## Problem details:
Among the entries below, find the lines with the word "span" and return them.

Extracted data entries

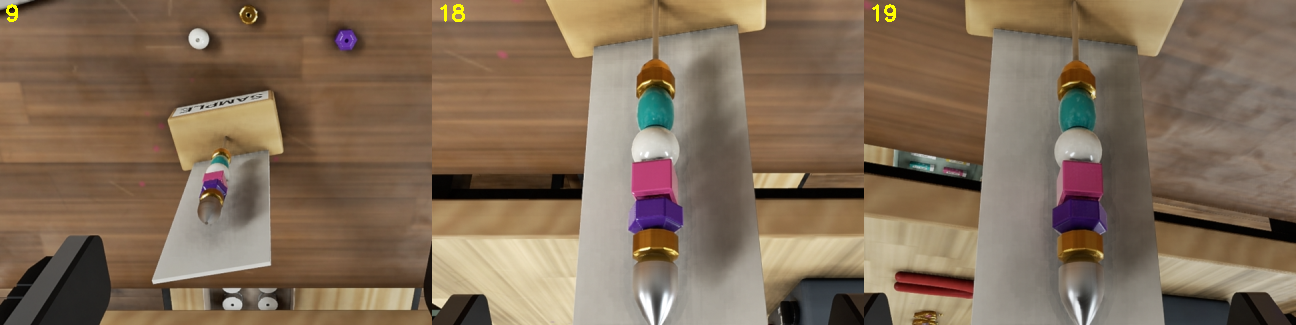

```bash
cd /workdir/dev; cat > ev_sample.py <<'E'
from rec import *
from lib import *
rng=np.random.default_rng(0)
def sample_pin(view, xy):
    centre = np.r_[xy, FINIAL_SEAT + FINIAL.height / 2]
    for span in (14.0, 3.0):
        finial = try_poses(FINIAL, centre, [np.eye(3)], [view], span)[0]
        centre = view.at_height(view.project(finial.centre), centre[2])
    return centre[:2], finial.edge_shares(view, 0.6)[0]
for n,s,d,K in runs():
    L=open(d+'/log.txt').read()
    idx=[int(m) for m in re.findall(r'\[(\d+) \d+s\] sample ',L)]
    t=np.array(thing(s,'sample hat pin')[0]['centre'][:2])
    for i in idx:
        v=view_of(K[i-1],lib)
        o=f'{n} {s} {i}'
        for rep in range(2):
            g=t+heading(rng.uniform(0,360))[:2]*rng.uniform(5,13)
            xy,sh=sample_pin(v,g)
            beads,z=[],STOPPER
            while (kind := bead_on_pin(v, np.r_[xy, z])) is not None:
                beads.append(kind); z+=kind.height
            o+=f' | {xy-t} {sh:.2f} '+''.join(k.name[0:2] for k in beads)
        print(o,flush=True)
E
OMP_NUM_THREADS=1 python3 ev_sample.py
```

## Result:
    for span in (14.0, 3.0):
        finial = try_poses(FINIAL, centre, [np.eye(3)], [view], span)[0]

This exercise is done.